Thirty-five percent of UK adults say they have taken recreational drugs at least once and 4% of 15–34-year-olds say they’ve taken cocaine in the last year, but surveying is no way to truly understand the extent of drug use. While self-reported numbers can look low, the sewers tell another story: London’s waste water has the second highest cocaine traces found in Europe, above Barcelona and only behind Antwerp, a port city with direct shipping links to South America. There is other evidence of drug use all around us too. London’s streets are littered with nitrous oxide 'laughing gas' canisters, and it doesn’t take long to catch a whiff of cannabis when walking to the Tube.
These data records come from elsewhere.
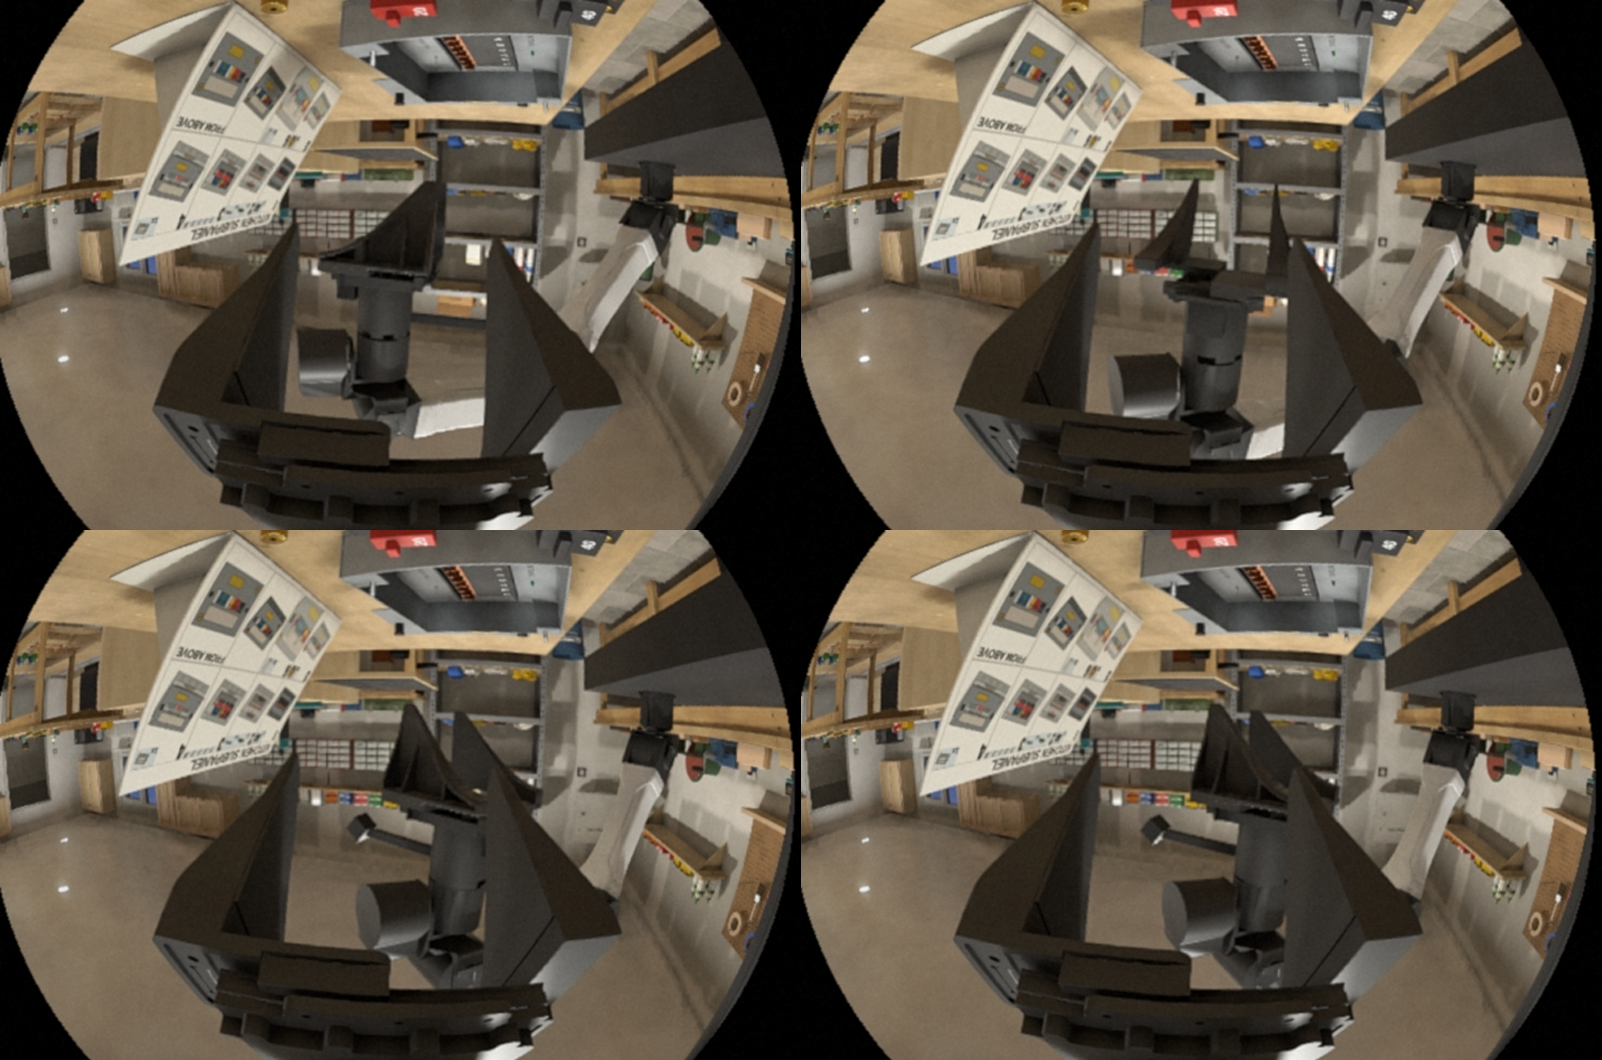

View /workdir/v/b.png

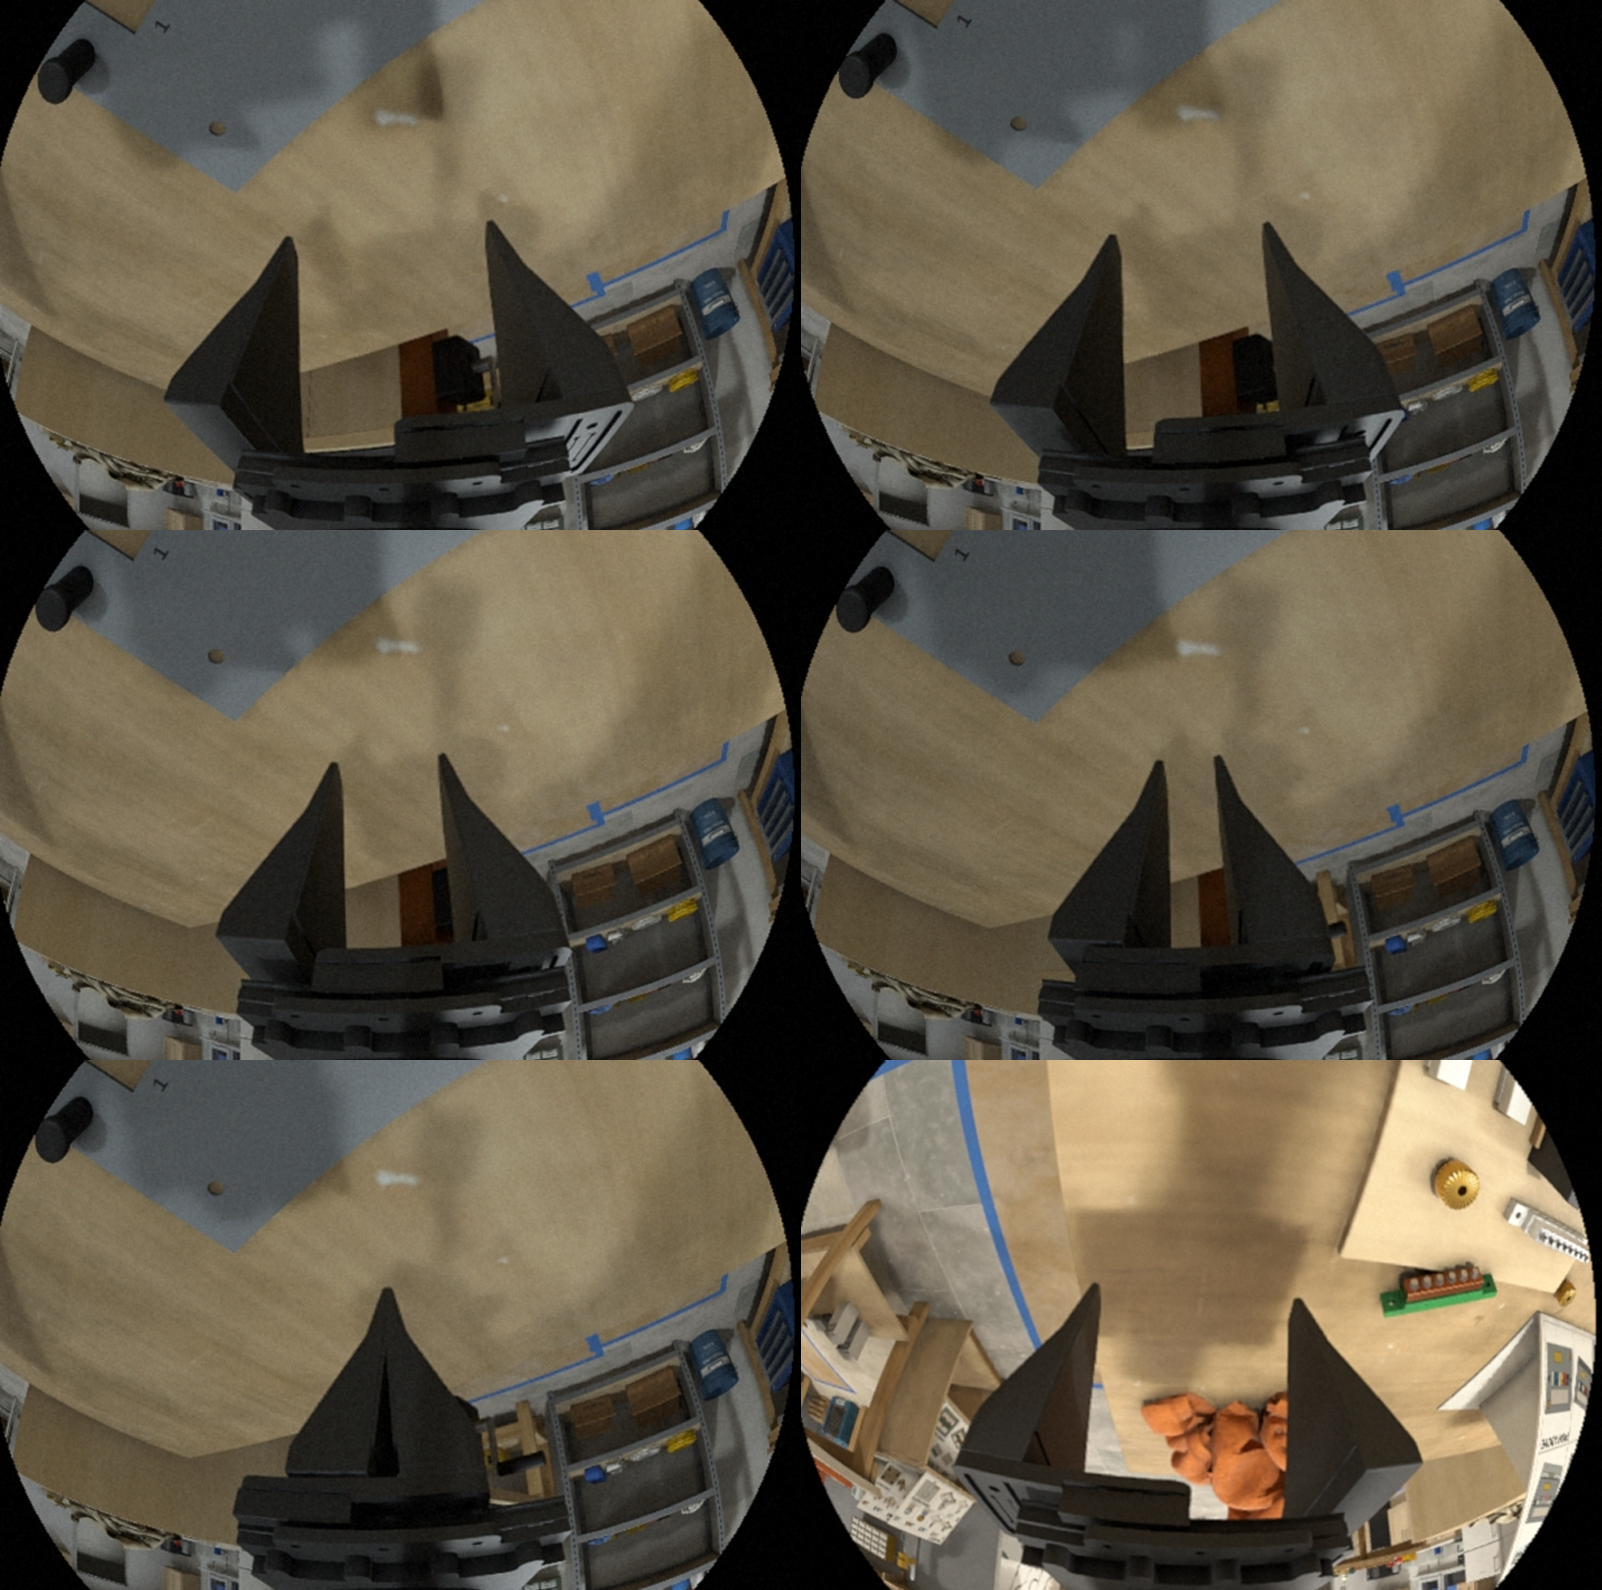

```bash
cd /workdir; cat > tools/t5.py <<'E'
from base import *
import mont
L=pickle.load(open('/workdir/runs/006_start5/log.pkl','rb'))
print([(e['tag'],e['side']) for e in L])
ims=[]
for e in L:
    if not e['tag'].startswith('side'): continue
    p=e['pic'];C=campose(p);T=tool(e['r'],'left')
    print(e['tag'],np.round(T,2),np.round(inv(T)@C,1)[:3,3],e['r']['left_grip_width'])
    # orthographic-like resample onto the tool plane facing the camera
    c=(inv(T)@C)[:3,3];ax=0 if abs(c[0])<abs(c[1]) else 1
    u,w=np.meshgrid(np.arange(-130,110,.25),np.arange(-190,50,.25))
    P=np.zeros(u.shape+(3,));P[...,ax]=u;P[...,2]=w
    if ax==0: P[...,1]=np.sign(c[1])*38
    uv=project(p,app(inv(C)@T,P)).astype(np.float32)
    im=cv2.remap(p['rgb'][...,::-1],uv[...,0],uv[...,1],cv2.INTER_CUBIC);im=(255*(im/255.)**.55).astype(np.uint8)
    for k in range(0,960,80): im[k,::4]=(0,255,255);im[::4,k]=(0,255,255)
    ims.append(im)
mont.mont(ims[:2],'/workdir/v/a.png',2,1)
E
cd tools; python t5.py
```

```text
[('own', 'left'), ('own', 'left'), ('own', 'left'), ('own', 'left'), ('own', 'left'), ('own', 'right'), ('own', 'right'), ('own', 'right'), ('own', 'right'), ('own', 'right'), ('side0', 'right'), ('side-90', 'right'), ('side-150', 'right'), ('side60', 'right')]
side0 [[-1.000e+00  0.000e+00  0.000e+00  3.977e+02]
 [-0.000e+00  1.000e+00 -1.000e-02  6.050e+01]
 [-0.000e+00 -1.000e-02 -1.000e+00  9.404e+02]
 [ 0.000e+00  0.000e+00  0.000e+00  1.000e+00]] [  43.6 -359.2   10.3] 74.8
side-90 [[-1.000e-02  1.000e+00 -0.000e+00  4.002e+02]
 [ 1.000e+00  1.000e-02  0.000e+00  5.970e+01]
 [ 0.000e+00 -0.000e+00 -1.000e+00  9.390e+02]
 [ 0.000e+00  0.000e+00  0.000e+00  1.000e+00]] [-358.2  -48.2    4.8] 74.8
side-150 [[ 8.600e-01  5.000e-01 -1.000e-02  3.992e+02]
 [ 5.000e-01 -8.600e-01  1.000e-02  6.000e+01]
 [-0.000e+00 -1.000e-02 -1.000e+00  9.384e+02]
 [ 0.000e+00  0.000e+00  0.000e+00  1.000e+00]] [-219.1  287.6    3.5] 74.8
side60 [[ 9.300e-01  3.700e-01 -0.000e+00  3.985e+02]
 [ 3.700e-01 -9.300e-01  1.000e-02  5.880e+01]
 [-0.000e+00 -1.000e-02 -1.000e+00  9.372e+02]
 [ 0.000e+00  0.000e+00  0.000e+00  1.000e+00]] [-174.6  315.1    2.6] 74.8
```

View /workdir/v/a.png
"Why don’t we just own up to what is actually happening instead of pretending it is not?" asks Dr Adi Jaffe, a world-renowned addiction specialist. "Only then can we address how we’re living our life, and if we don’t like it we can talk about doing things to change it. But if we pretend it’s not happening then we’re left feeling hopeless, because there is a part of our life that is affecting us, yet we haven’t even admitted to ourselves that it exists."
The 'unmentionables' are affecting our bank balance too. Not acknowledging the full extent of our drinking and drug-taking makes it impossible to budget for everything else. If you turn a blind eye to the truth of your drinking and partying, then a weekend just becomes a gaping black hole in your bank balance. You know how it goes: you start the week saying you can’t afford a train ticket up to Newcastle to see your family, but by Friday night you’re withdrawing £80 from a corner-shop cashpoint that charges you £2.50 for the pleasure. I’ve never met anyone who says, "Yeah, I put aside about £200 a month for drugs", but I know plenty of people who spend that amount. If anyone does talk about the amount of money they spend on drugs it tends to be in the past tense: "Some weeks I was spending a hundred quid." The emphasis is always on 'was' – only in reflection will someone tally it up. The same seems to go for booze or fags.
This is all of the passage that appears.